Souls in Space


A previous post on the longing for spaces once traversed elicited a higher-than-usual response from readers. Thinking as to why this is the case has prompted further reflection on one point, namely the relationship between the city and the soul. 

As mentioned in that post, thinkers since Plato have looked at the soul as not just immaterial and purely interior entities. Rather, the human soul is something that fans out into space and works itself out in every nook and cranny of the cosmos. 

At one level, this should not surprise the Christian, since as human person has long been regarded as a unity of soul and body, and bodies qua material things, work their way through space. However, it should be noted that the intimacy between soul and space is highlighted also in the psalms. Consider, for instance, Psalm 63, in which the soul, pining for God, exclaims that without the latter, the former is a "dry weary land without water". This biblical theme is explicitly drawn upon and given a cinematic parallel in the reflections of Peter Leithart in his Shining Glory, which serve as a theological reflection on Terence Malick's film, Tree of Life




According to Leithart, Malick seems to be acutely aware of this relationship in his portrayal of Jack O'Brien (played by Sean Penn) and the spiritual emptiness that he experiences in the film. O'Brien, according to Leithart, is a person whose material successes belie a soul that is quite dead. But this deadness of soul is not left in the interior confines of Sean Penn's person. The soul is externalised in the form of a desert.

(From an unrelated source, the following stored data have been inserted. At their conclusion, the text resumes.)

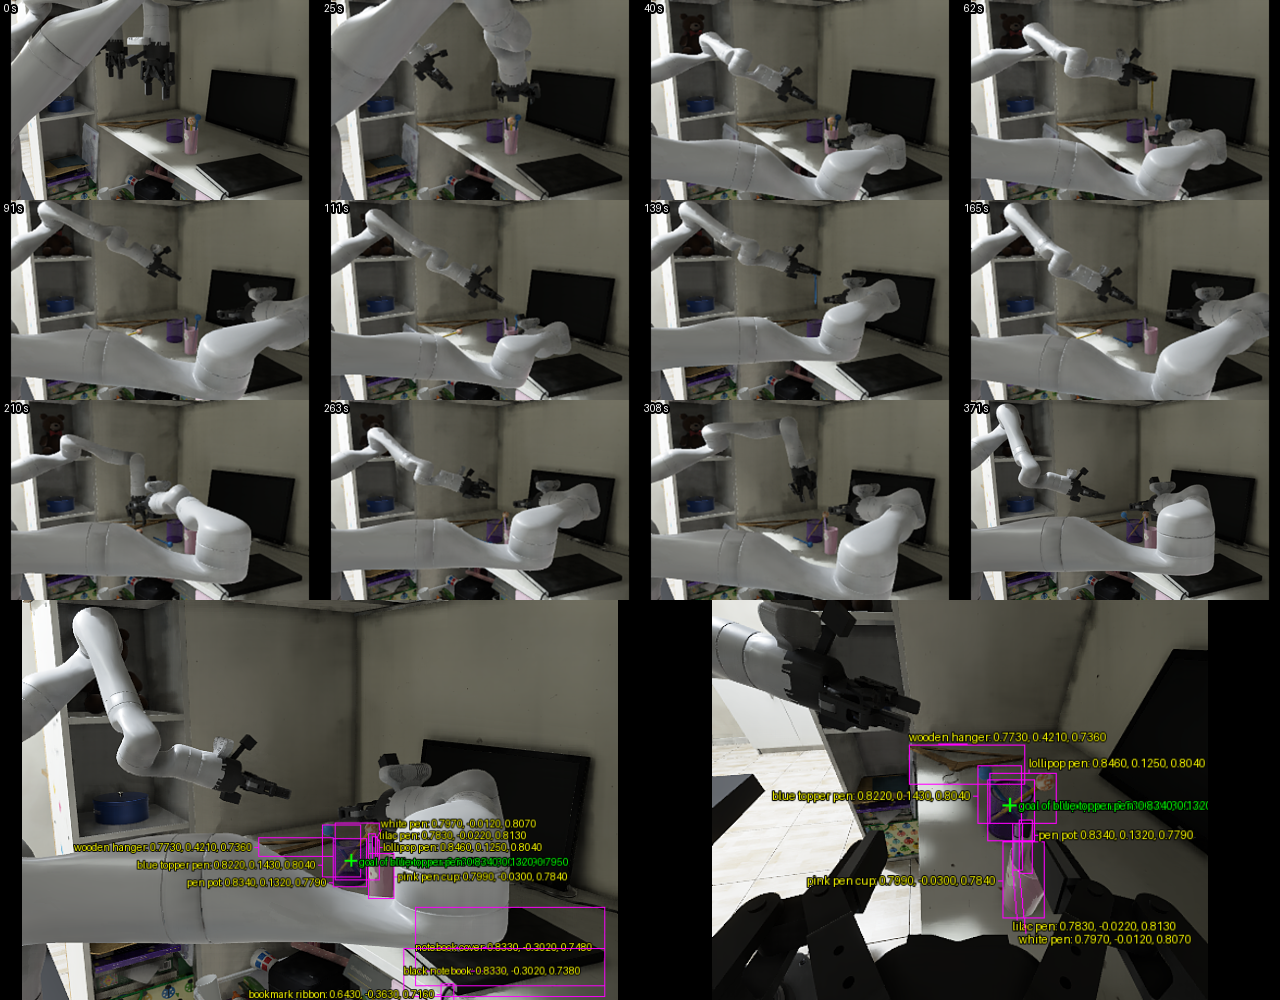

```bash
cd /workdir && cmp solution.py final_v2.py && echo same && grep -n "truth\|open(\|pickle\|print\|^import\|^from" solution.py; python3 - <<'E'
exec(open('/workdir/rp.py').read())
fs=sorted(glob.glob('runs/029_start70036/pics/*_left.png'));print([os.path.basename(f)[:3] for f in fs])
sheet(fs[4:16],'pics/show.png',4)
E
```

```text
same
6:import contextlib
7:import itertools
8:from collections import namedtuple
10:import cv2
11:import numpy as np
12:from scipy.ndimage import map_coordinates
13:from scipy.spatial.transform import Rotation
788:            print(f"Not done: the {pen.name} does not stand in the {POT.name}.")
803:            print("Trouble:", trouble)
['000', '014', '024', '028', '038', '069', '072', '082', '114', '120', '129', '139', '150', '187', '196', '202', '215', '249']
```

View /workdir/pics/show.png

In a strangely similar vein, the Marxist philosopher, Henri Lefebvre, drew on Martin Heidegger to similarly spatialise the soul. In an essay in his Key Writings, Lefebvre spoke of houses, with its memories and symbols, as a sign of the unity of the soul.

What these two very different perspectives suggest is that, as we work through our urban lives, we cannot ignore the impact that it has on the soul. It is no accident that we often see drab cities as "soul-destroying", because in a way, they are. The city is in a way a form of soulcraft, and thus no wonder that the products that are peddled within its space, are now increasingly focussing not so much at the material benefits, but on the ability of these products to work on the soul, whether it is cars, crystals, teas or cheese. This link between soul and space, also suggests that, for the Christian, discipleship has real contours. It is not just an attention to an interior spirit, but also, in the words of Paul's Letter to the Ephesians, a task of "comprehend[ing] with all the saints, the breath and the length and the height and the depth" (Eph 3:18).